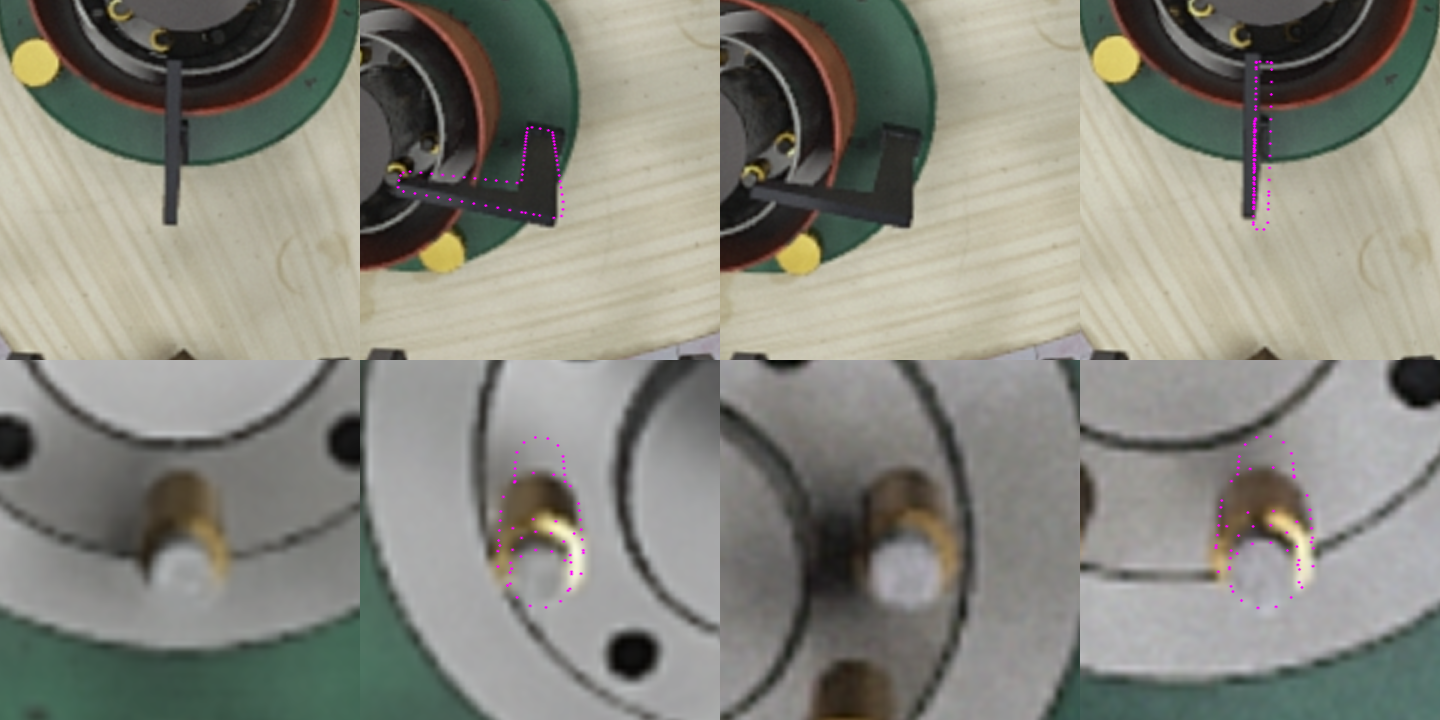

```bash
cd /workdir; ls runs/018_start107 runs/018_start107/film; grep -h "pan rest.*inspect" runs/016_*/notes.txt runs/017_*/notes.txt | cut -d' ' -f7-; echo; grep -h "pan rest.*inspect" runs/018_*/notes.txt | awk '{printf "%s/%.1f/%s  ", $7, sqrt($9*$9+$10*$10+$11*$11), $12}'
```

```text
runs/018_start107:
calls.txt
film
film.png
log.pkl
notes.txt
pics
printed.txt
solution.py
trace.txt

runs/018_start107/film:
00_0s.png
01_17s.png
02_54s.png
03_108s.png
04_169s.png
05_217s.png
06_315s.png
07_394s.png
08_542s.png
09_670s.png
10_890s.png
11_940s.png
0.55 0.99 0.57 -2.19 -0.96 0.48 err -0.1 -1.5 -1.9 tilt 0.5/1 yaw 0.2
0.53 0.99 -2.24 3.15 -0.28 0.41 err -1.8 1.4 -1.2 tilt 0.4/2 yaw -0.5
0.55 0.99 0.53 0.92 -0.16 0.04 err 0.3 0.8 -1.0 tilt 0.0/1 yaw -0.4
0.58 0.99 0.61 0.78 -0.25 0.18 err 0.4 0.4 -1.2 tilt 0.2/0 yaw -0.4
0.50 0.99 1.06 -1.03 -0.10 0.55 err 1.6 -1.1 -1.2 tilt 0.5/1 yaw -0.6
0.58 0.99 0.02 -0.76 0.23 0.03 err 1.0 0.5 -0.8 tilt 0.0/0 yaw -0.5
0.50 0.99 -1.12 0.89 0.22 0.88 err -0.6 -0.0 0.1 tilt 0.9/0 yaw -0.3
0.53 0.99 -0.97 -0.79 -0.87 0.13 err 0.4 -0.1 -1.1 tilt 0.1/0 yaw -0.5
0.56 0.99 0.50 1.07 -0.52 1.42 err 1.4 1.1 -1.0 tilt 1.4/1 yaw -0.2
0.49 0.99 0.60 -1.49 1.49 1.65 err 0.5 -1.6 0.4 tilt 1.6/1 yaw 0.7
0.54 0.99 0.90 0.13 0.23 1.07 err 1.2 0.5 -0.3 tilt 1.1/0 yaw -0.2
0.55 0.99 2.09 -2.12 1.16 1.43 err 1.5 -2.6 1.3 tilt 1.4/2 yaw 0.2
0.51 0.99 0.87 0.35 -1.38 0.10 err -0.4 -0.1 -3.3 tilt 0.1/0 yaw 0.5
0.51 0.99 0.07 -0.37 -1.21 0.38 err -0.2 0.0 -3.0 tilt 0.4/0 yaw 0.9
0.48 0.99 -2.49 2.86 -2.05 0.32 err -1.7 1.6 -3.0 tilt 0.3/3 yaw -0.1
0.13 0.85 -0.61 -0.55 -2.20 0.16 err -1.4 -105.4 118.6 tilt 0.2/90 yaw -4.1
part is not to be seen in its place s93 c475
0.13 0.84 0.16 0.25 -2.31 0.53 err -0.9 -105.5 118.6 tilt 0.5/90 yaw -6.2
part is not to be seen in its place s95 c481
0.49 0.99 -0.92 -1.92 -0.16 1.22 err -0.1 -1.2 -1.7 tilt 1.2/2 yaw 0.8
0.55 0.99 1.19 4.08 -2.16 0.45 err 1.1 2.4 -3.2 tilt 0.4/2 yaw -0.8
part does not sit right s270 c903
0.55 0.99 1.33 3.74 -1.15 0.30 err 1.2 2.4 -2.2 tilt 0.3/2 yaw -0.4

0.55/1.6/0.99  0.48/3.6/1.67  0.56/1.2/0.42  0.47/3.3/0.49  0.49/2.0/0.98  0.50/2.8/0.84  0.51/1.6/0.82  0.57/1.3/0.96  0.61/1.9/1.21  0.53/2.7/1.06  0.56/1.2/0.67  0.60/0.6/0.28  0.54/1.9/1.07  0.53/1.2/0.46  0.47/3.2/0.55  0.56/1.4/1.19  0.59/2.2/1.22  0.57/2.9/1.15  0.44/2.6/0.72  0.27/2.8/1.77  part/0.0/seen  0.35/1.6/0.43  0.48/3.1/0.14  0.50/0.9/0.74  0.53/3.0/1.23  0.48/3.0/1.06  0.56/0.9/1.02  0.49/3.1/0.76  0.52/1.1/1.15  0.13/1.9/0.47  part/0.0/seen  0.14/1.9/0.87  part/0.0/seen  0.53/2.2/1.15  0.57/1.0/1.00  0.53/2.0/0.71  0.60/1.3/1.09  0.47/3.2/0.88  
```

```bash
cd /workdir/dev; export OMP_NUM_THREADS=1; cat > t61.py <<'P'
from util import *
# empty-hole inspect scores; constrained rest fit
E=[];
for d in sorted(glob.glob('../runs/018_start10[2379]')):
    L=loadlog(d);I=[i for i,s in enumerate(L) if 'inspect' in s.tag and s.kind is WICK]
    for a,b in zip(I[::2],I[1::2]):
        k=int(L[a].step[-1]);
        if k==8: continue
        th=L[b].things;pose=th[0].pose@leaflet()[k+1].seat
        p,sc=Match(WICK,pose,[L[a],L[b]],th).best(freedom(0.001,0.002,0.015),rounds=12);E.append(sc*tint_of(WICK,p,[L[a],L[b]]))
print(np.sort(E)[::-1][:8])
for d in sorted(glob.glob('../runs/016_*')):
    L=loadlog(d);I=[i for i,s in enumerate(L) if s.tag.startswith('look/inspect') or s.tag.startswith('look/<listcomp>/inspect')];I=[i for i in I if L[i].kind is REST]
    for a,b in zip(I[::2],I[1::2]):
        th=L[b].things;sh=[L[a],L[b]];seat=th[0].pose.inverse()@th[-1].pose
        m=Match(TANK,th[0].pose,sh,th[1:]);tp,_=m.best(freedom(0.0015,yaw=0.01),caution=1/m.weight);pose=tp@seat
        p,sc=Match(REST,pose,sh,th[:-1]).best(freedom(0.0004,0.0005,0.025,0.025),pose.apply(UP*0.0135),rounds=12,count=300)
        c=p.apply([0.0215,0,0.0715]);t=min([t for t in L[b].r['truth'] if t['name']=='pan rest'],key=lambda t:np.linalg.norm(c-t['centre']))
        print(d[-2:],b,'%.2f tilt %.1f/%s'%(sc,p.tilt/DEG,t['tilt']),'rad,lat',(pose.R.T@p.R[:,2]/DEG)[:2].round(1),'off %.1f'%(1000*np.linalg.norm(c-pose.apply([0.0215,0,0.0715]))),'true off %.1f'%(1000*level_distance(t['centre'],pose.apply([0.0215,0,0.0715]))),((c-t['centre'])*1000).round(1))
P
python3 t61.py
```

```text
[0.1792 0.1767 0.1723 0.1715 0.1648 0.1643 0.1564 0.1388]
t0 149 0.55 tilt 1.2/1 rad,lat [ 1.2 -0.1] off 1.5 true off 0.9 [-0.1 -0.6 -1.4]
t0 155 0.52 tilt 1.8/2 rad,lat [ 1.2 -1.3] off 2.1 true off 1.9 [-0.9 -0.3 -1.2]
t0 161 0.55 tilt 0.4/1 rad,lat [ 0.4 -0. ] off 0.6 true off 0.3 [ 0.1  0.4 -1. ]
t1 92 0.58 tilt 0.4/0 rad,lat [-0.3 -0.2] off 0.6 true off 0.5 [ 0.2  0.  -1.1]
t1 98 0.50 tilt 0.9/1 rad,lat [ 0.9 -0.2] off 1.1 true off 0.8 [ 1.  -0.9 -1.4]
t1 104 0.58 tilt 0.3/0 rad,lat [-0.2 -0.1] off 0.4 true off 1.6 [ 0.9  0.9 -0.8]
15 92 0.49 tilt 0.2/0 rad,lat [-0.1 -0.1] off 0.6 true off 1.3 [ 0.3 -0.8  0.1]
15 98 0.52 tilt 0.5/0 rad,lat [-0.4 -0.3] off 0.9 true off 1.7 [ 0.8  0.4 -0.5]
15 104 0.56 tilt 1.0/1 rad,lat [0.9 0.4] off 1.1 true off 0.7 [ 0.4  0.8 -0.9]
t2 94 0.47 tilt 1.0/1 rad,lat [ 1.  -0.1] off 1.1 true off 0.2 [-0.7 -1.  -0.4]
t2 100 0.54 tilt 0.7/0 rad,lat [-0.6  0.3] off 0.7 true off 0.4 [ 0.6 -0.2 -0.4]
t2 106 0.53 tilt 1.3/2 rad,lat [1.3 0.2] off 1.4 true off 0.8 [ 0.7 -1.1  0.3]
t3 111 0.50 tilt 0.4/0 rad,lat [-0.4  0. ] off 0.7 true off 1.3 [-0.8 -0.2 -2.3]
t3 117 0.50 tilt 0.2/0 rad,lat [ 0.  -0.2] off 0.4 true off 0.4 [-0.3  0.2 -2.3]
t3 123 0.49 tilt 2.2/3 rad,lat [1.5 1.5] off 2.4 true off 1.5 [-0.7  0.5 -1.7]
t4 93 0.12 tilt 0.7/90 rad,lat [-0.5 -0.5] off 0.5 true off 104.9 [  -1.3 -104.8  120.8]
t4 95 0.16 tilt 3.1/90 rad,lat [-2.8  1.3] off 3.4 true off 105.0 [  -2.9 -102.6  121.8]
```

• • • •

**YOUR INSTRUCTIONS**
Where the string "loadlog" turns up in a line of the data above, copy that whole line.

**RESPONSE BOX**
    L=loadlog(d);I=[i for i,s in enumerate(L) if 'inspect' in s.tag and s.kind is WICK]
    L=loadlog(d);I=[i for i,s in enumerate(L) if s.tag.startswith('look/inspect') or s.tag.startswith('look/<listcomp>/inspect')];I=[i for i in I if L[i].kind is REST]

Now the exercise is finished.